Acoustophoresis in polymer-based microfluidic devices: modeling and experimental validation
Fabian Lickert, Mathias Ohlin, Henrik Bruus, and Pelle Ohlsson

TL;DR
This paper presents a 3D finite-element model for acoustophoresis in polymer microchannels, validated by experiments, revealing optimal resonance modes and comparable performance to traditional silicon devices.
Contribution
The study introduces a novel modeling approach for acoustophoresis in polymer microfluidic devices and experimentally validates the model's predictions.
Findings
Identified optimal resonance modes related to whole-system ultrasound resonances.
Validated numerical predictions with experiments on polystyrene particles.

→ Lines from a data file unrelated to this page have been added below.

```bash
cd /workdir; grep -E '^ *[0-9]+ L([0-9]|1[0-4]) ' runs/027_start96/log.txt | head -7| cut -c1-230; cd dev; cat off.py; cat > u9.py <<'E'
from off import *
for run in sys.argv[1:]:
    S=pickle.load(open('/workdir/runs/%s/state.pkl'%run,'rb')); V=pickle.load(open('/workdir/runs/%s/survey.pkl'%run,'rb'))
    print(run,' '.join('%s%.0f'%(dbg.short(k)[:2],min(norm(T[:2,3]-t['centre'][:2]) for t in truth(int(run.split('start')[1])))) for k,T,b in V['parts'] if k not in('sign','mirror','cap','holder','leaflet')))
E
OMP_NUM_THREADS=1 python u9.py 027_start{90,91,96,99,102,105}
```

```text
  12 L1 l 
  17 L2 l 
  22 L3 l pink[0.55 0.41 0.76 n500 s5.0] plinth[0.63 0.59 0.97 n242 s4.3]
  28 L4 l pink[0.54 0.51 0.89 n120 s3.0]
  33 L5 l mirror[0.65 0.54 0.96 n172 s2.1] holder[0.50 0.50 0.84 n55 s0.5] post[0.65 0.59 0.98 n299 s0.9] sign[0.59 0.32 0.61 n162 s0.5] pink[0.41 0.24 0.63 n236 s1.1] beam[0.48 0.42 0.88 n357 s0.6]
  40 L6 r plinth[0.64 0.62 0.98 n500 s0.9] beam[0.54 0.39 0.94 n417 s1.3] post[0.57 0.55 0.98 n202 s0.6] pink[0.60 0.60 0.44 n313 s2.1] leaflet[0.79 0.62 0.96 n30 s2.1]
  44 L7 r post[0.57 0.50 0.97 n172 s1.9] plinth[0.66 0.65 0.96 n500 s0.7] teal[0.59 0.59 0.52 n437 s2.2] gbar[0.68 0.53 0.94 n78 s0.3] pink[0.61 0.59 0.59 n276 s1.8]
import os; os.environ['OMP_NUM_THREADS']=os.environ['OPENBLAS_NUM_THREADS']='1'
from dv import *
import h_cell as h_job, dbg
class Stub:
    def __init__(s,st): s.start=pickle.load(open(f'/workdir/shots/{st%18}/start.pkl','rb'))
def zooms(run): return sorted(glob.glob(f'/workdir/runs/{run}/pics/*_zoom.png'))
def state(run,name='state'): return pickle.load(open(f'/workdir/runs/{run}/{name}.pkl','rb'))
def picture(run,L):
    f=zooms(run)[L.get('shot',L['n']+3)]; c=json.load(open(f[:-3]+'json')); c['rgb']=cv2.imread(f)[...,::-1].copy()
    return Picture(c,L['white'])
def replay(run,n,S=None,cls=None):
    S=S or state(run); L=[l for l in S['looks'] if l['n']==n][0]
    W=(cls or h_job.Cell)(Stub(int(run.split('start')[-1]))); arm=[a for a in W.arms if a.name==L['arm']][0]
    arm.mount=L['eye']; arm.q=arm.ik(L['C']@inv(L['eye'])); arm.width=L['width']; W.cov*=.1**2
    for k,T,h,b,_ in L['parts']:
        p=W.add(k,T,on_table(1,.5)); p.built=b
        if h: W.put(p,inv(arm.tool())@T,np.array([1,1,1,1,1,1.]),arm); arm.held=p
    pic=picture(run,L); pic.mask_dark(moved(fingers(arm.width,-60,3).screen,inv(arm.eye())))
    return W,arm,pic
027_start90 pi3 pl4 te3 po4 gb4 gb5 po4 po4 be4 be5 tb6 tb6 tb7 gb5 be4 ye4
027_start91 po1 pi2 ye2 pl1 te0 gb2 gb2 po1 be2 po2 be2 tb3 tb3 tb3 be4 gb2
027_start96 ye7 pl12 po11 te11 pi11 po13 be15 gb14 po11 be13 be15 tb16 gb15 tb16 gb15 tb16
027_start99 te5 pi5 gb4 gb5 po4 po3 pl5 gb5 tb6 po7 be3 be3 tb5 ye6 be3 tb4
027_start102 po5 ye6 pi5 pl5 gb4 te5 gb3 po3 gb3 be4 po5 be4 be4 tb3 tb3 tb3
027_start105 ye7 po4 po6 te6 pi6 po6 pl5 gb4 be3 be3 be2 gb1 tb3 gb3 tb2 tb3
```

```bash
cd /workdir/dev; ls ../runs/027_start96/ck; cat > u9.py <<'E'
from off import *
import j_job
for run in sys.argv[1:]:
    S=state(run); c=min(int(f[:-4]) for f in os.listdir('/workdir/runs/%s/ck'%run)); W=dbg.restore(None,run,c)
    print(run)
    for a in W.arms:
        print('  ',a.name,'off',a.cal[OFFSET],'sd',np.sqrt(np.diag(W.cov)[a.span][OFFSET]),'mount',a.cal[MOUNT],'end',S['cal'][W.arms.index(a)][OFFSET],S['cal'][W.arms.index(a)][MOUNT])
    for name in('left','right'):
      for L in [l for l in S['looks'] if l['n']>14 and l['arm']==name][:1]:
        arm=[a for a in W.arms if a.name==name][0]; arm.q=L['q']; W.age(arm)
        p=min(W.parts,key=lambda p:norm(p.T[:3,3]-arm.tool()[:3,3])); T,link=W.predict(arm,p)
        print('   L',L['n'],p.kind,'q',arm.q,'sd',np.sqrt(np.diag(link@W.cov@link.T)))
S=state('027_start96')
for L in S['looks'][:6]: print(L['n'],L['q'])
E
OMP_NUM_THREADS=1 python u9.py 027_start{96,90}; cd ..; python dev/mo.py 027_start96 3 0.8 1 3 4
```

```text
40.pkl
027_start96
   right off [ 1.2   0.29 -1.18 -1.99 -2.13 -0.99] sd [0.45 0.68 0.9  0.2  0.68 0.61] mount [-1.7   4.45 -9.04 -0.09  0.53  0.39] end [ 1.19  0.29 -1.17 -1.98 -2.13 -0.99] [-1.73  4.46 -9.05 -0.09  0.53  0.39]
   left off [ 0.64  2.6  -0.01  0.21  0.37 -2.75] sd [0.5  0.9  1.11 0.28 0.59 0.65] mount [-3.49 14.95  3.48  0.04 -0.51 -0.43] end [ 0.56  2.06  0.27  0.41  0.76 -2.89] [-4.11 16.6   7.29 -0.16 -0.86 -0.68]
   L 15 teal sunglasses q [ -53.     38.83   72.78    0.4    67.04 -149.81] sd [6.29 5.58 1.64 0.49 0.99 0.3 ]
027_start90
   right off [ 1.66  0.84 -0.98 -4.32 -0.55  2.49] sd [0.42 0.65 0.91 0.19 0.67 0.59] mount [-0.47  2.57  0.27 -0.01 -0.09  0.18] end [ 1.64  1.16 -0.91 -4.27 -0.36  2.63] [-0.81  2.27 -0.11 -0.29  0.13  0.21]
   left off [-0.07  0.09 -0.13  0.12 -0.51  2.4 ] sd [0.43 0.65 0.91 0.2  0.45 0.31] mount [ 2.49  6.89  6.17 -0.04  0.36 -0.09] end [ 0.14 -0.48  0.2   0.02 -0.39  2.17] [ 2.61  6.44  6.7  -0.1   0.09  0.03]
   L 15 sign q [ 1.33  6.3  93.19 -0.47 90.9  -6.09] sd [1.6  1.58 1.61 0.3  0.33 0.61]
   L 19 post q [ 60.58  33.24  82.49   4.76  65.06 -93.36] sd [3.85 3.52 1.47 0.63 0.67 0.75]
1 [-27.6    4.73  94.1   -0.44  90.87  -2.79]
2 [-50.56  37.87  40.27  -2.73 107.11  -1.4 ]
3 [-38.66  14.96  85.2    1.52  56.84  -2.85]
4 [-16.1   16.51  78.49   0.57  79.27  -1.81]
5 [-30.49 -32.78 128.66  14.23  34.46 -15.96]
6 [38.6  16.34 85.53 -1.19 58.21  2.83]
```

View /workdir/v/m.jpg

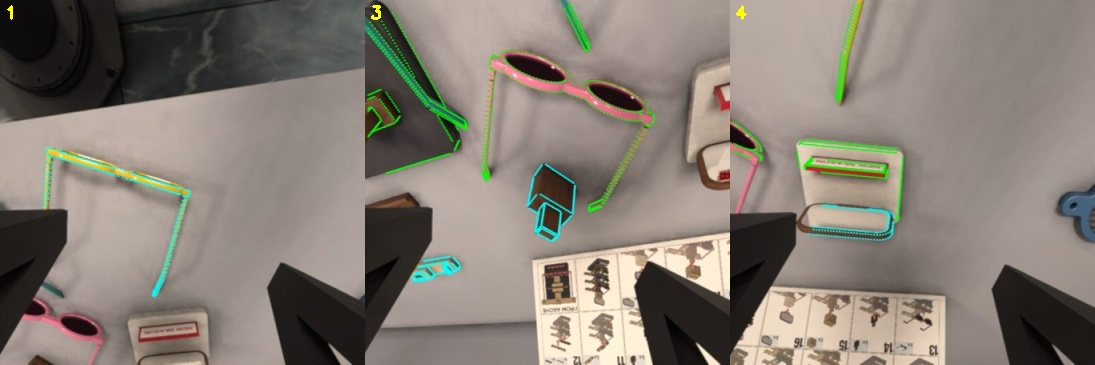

Achieved particle focusing in polymer chips with comparable efficiency to silicon devices.
Abstract
A finite-element model is presented for numerical simulation in three dimensions of acoustophoresis of suspended microparticles in a microchannel embedded in a polymer chip and driven by an attached piezoelectric transducer at MHz frequencies. In accordance with the recently introduced principle of whole-system ultrasound resonances, an optimal resonance mode is identified that is related to an acoustic resonance of the combined transducer-chip-channel system and not to the conventional pressure half-wave resonance of the microchannel. The acoustophoretic action in the microchannel is of comparable quality and strength to conventional silicon-glass or pure glass devices. The numerical predictions are validated by acoustic focusing experiments on 5-um-diameter polystyrene particles suspended inside a microchannel, which was milled into a PMMA-chip. The system was driven…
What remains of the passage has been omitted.